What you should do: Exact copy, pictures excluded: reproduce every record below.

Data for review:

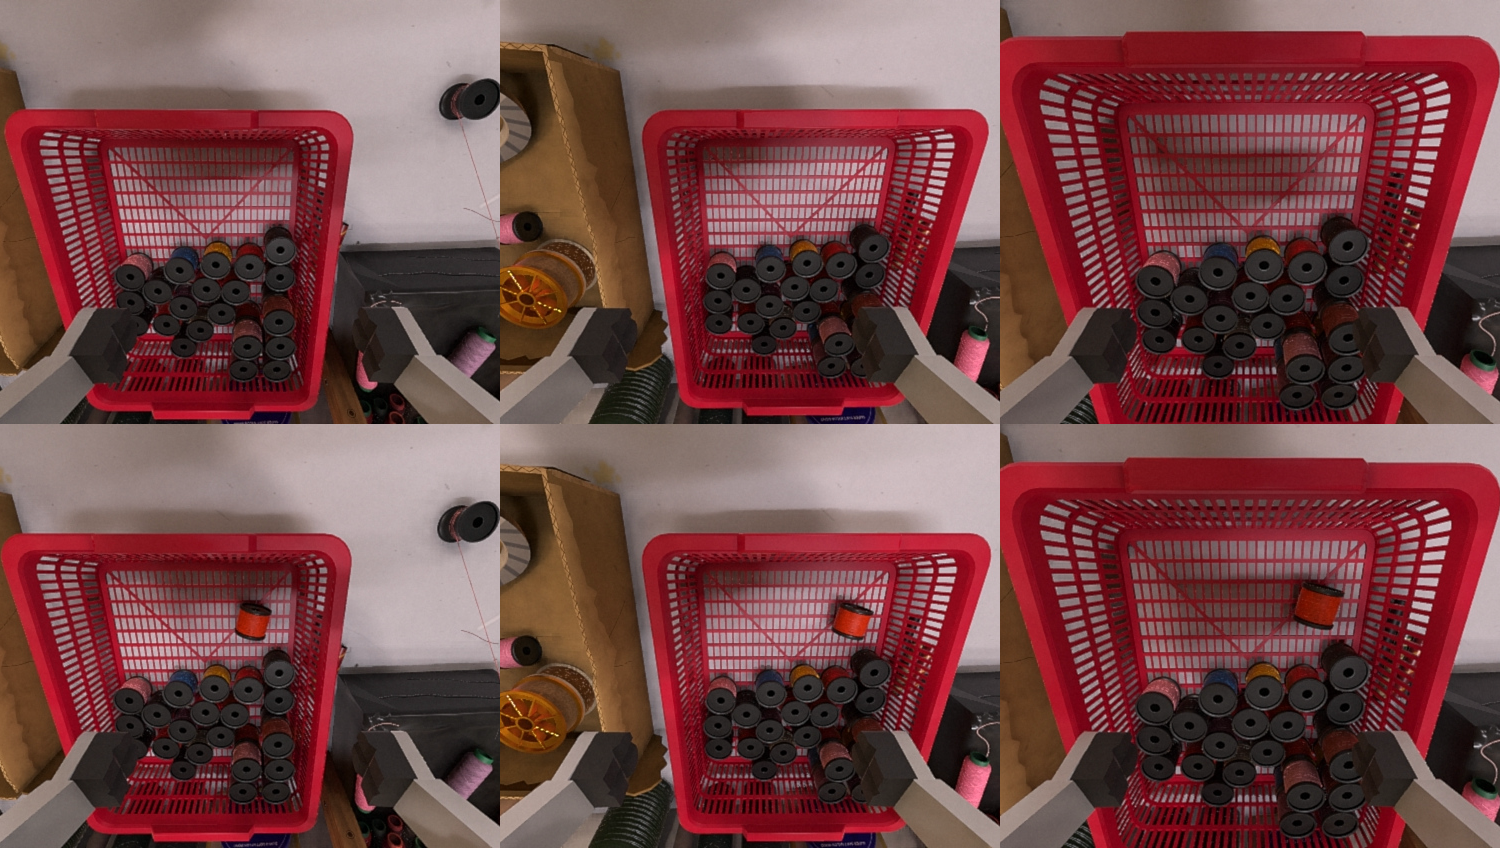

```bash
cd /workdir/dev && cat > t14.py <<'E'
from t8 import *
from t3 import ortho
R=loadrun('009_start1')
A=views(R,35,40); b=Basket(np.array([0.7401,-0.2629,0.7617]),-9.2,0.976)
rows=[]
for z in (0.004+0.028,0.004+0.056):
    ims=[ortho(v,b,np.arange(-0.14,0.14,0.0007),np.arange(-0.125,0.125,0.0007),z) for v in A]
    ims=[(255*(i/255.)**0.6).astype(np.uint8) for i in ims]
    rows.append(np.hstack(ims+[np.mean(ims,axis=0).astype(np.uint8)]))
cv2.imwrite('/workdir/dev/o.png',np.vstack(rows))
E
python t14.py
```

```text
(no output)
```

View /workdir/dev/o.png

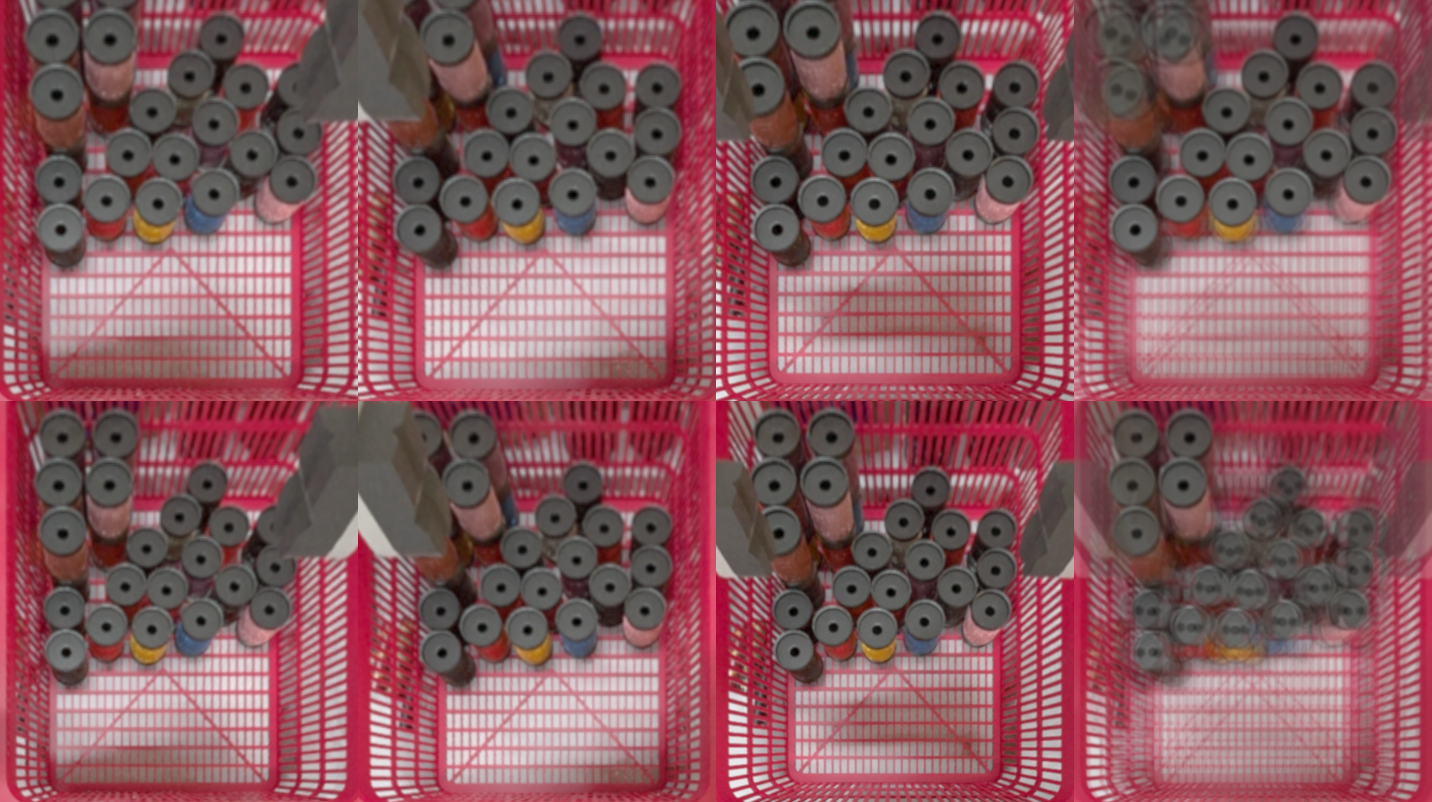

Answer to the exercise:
```bash
cd /workdir/dev && cat > t14.py <<'E'
from t8 import *
from t3 import ortho
R=loadrun('009_start1')
A=views(R,35,40); b=Basket(np.array([0.7401,-0.2629,0.7617]),-9.2,0.976)
rows=[]
for z in (0.004+0.028,0.004+0.056):
    ims=[ortho(v,b,np.arange(-0.14,0.14,0.0007),np.arange(-0.125,0.125,0.0007),z) for v in A]
    ims=[(255*(i/255.)**0.6).astype(np.uint8) for i in ims]
    rows.append(np.hstack(ims+[np.mean(ims,axis=0).astype(np.uint8)]))
cv2.imwrite('/workdir/dev/o.png',np.vstack(rows))
E
python t14.py
```

```text
(no output)
```

View /workdir/dev/o.png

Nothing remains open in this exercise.